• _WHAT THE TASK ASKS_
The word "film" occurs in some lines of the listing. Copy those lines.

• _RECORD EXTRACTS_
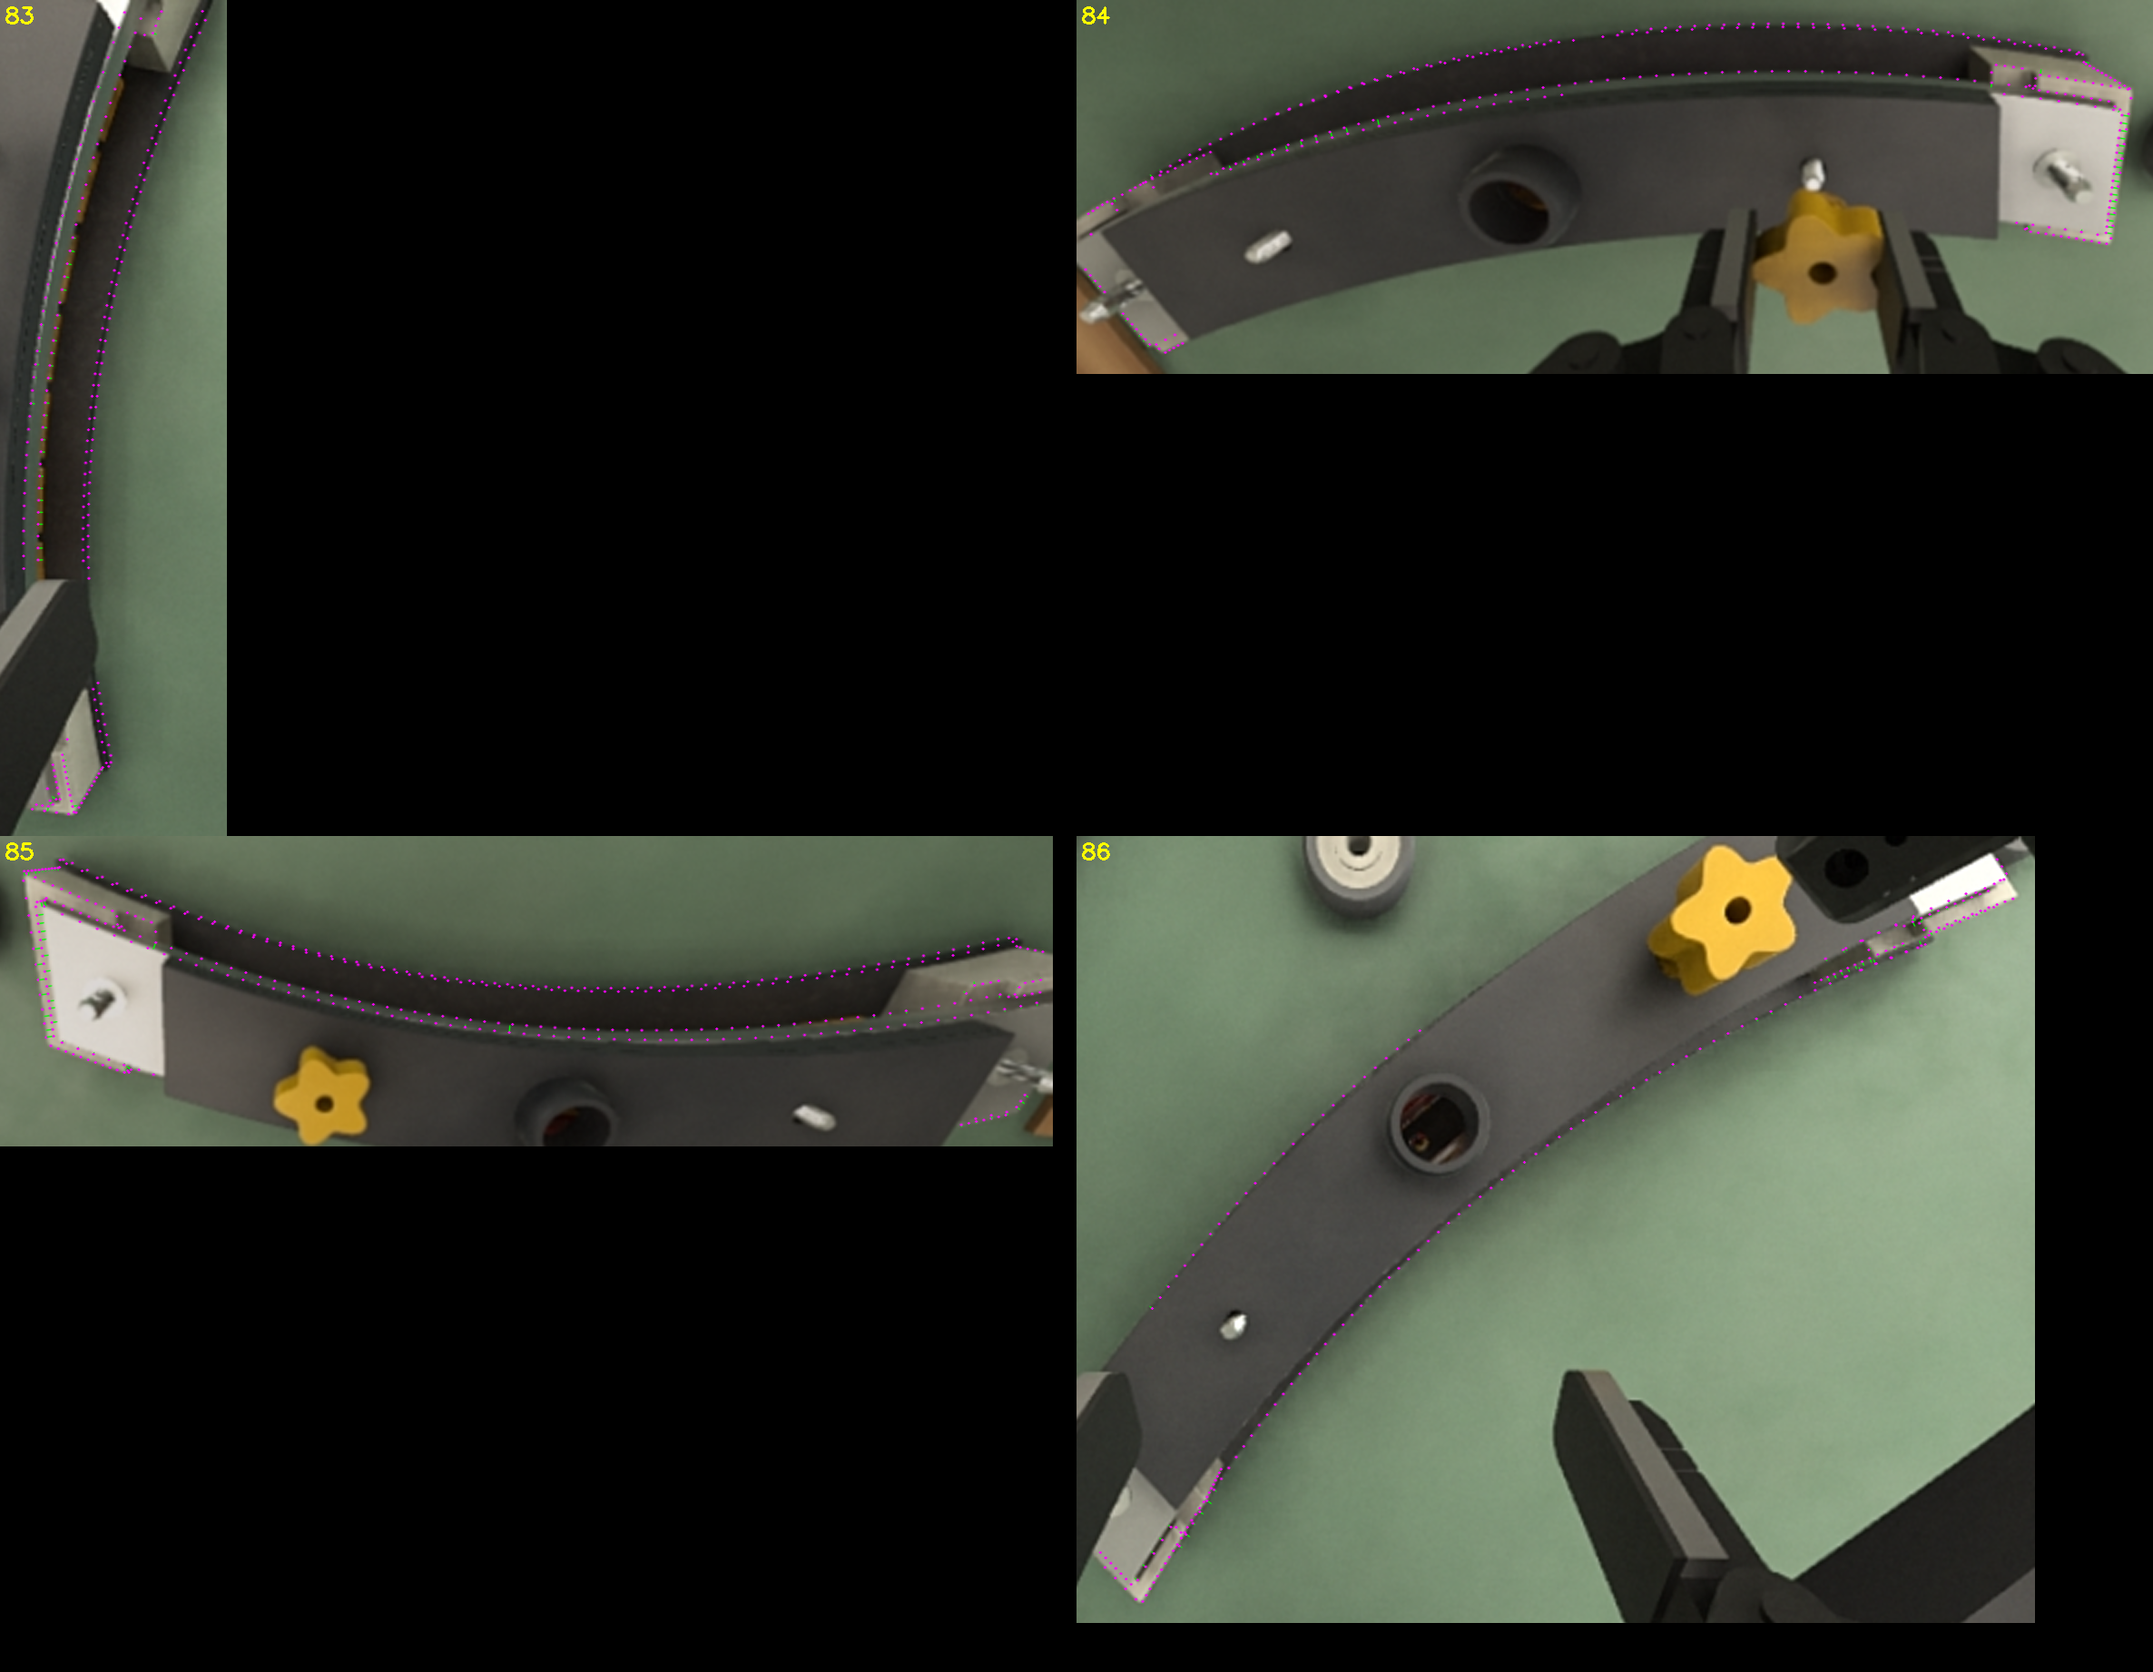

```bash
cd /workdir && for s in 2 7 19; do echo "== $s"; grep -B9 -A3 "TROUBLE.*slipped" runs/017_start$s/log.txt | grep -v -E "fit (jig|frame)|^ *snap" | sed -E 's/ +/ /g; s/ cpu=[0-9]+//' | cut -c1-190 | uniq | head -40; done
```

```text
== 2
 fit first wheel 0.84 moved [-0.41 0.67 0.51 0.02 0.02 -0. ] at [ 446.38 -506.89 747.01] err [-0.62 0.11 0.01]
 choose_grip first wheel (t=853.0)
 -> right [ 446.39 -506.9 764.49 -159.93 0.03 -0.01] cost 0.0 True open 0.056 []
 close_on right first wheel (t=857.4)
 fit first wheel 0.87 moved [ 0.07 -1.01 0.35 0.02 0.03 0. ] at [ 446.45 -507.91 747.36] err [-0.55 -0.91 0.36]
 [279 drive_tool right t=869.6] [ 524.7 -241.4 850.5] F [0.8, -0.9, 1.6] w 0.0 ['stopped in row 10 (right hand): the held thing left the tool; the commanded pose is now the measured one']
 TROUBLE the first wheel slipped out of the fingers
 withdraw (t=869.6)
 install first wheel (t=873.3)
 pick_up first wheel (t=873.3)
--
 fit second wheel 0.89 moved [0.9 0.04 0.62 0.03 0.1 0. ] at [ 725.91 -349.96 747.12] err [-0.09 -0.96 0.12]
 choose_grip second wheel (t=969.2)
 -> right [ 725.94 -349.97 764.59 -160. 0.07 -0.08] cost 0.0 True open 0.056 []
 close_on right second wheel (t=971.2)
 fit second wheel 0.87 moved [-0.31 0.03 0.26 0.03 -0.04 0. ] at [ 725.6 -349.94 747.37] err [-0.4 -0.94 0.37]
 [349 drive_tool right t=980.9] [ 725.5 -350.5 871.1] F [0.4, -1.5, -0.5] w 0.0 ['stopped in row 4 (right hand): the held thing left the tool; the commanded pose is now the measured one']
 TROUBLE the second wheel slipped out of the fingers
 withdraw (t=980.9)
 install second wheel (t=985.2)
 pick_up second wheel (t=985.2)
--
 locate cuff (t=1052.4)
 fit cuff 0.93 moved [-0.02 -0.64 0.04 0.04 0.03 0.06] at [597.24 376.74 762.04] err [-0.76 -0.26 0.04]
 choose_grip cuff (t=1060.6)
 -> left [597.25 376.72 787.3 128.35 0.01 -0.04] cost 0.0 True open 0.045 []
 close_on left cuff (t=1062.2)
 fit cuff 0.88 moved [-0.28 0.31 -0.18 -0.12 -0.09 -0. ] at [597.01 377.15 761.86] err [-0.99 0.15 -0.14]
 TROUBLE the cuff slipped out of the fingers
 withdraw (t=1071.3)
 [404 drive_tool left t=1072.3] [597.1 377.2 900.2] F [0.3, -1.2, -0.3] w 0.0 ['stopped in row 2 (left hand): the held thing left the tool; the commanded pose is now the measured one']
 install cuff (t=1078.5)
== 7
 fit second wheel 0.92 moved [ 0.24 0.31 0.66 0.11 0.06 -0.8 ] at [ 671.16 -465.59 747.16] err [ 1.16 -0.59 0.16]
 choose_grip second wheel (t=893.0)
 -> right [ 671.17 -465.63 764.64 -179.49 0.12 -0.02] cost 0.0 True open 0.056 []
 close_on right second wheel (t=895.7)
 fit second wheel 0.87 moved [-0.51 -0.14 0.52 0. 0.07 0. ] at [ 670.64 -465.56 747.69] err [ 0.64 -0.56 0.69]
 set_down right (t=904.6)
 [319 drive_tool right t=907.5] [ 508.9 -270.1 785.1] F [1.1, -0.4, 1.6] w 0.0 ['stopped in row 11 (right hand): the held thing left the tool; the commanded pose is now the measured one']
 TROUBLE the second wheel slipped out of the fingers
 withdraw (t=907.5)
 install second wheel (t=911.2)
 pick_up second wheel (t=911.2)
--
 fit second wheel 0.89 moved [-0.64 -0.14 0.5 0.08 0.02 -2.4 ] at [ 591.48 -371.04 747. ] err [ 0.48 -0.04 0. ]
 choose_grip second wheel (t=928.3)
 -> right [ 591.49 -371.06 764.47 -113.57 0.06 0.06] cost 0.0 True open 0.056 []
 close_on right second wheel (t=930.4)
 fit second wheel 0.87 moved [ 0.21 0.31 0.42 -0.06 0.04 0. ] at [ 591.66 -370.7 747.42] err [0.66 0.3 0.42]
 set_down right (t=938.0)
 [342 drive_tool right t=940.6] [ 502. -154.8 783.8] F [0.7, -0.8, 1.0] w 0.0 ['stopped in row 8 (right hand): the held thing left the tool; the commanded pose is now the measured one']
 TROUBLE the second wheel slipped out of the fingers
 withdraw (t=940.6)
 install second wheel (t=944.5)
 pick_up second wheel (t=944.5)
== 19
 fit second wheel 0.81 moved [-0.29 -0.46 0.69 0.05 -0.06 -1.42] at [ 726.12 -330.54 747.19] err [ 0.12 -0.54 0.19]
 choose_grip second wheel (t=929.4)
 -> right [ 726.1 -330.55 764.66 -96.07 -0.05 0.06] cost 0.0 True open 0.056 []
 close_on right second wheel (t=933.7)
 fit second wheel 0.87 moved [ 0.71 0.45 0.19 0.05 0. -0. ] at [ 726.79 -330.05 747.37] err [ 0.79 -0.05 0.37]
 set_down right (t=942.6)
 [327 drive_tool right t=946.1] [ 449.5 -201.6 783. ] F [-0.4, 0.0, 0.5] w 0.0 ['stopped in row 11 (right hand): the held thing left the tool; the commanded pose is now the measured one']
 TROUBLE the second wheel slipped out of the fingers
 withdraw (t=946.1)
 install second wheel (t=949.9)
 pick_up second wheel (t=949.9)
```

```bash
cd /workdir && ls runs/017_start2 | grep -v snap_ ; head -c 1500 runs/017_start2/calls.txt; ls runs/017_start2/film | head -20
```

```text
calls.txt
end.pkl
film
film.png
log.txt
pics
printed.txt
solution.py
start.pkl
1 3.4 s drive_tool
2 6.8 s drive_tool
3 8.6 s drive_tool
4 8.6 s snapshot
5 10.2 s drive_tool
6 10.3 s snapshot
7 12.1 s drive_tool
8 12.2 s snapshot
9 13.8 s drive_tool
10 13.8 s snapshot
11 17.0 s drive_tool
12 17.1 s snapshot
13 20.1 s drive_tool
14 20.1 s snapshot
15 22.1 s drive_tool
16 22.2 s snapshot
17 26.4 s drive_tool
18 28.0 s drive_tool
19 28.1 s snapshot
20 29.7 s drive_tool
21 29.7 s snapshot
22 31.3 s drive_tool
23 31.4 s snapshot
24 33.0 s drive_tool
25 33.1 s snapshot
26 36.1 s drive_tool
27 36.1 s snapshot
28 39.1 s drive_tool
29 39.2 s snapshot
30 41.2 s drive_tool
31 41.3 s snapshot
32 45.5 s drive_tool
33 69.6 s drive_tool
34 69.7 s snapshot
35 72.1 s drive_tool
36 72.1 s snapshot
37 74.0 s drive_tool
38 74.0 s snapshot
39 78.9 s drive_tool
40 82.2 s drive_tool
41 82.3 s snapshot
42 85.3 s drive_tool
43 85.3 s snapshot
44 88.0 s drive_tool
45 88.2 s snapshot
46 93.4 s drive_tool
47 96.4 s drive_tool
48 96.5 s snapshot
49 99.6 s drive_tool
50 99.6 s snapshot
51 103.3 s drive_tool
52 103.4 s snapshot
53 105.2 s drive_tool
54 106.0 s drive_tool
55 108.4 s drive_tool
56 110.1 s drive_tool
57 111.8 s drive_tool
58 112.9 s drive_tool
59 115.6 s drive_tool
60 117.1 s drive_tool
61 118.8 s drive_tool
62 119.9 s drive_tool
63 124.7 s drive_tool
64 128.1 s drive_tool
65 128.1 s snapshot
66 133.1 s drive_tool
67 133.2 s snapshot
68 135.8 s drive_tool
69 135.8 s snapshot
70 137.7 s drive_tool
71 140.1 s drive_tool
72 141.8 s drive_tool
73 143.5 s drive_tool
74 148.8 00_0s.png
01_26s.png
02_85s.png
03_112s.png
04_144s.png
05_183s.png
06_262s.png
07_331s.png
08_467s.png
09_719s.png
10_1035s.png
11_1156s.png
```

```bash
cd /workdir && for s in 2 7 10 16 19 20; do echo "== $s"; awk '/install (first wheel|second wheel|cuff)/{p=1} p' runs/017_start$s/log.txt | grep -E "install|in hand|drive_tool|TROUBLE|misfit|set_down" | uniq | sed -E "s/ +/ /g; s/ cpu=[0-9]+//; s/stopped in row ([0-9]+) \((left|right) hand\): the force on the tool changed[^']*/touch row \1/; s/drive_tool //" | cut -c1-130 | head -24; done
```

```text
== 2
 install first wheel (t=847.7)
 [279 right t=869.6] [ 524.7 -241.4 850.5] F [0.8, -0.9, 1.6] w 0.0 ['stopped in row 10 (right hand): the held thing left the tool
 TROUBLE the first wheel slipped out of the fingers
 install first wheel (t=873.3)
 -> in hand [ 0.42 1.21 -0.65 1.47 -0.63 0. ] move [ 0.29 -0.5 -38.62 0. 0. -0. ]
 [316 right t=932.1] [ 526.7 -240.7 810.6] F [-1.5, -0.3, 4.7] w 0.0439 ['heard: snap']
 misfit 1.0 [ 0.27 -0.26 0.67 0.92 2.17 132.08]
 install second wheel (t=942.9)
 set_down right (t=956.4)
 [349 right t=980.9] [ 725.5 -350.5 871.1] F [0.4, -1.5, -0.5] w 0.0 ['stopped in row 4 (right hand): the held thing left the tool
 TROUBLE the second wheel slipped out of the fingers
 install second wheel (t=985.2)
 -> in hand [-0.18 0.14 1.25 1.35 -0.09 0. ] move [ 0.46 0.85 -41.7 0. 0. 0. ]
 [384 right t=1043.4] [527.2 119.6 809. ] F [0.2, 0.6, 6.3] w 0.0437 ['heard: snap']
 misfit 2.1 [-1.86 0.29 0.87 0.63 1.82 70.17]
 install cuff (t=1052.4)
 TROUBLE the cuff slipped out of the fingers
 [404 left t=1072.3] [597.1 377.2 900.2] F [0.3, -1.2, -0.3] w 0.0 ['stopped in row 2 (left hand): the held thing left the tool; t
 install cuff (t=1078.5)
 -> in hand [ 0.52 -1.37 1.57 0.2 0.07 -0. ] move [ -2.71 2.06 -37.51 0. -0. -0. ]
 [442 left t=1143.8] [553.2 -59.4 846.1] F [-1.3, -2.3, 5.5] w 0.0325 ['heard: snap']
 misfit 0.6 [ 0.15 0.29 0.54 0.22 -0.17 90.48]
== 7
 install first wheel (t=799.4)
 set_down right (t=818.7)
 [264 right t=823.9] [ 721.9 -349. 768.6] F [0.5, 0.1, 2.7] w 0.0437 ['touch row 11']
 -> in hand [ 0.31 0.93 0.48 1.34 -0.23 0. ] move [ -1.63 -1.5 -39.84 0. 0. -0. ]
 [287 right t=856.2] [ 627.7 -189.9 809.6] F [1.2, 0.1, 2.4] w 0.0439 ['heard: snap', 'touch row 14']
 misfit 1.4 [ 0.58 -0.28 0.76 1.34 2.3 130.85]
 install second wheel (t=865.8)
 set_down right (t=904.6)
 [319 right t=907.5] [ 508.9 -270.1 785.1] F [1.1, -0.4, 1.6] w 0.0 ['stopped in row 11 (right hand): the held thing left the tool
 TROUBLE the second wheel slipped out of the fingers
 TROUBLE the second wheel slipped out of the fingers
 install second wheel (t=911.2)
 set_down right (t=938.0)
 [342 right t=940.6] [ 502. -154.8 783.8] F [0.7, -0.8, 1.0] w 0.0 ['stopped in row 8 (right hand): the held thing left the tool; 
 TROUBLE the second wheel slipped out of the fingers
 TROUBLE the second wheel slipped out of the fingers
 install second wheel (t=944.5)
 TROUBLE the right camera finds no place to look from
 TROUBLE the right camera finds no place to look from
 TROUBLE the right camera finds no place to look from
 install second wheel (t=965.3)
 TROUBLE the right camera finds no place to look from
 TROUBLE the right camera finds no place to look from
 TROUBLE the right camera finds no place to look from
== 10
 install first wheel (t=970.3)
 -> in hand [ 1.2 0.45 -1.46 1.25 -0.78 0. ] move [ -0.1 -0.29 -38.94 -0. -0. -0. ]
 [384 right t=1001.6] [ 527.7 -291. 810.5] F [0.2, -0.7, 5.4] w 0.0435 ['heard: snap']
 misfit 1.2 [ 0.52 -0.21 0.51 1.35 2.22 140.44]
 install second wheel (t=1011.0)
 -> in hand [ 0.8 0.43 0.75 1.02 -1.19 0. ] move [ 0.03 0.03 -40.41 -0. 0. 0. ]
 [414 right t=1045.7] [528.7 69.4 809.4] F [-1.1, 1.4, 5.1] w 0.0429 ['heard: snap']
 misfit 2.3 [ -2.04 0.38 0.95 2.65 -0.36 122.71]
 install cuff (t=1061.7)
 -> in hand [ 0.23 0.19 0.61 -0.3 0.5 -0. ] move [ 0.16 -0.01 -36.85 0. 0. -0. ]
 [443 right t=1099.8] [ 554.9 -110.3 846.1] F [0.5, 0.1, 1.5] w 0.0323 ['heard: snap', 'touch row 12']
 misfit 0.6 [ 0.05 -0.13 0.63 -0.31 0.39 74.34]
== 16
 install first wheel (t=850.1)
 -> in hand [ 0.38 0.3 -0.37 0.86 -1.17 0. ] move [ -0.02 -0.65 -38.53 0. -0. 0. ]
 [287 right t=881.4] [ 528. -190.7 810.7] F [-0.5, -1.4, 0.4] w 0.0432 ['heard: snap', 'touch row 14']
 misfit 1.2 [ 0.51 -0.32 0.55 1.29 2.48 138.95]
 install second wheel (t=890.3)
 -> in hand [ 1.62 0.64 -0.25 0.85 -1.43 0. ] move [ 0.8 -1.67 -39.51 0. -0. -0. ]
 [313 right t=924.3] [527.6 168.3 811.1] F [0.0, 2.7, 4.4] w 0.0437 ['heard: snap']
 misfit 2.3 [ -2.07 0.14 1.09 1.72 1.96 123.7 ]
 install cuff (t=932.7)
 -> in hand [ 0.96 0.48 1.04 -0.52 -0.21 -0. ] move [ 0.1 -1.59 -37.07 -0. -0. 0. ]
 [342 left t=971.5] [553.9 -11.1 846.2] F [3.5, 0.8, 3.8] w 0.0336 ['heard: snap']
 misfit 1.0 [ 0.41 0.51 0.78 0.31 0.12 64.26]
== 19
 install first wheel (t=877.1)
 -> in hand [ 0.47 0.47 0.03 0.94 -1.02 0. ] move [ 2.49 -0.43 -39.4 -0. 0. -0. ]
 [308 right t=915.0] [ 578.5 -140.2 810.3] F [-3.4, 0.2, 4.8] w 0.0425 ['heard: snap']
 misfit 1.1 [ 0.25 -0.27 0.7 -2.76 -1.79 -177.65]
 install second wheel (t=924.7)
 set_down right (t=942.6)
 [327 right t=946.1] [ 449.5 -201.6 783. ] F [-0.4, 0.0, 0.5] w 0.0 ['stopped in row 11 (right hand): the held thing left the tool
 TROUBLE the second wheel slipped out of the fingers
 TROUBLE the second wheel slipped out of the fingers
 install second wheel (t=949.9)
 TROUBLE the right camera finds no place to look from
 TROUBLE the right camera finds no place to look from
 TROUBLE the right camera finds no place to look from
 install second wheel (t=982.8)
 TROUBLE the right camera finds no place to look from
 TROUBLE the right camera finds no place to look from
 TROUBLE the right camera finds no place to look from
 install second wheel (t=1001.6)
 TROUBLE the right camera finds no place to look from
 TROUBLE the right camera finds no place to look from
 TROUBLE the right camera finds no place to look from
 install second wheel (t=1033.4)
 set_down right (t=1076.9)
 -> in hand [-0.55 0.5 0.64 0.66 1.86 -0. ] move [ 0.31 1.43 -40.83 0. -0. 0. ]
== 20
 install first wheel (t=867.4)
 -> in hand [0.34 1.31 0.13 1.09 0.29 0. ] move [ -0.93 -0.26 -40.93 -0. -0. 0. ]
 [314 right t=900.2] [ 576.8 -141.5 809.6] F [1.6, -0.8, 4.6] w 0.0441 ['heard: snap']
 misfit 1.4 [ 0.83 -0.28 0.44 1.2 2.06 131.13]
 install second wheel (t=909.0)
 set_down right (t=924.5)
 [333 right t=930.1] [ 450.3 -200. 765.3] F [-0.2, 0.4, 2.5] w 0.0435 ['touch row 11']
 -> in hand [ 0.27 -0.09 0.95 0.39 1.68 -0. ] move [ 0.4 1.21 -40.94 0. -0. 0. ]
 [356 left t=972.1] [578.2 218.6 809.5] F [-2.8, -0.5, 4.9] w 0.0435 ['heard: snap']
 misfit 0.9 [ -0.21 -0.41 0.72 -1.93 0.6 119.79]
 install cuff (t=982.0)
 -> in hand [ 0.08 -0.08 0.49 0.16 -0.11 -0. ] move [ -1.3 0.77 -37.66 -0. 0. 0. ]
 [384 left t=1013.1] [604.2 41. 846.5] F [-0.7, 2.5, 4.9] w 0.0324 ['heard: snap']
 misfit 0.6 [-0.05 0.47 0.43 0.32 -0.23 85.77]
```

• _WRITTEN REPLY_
cd /workdir && ls runs/017_start2 | grep -v snap_ ; head -c 1500 runs/017_start2/calls.txt; ls runs/017_start2/film | head -20
film
film.png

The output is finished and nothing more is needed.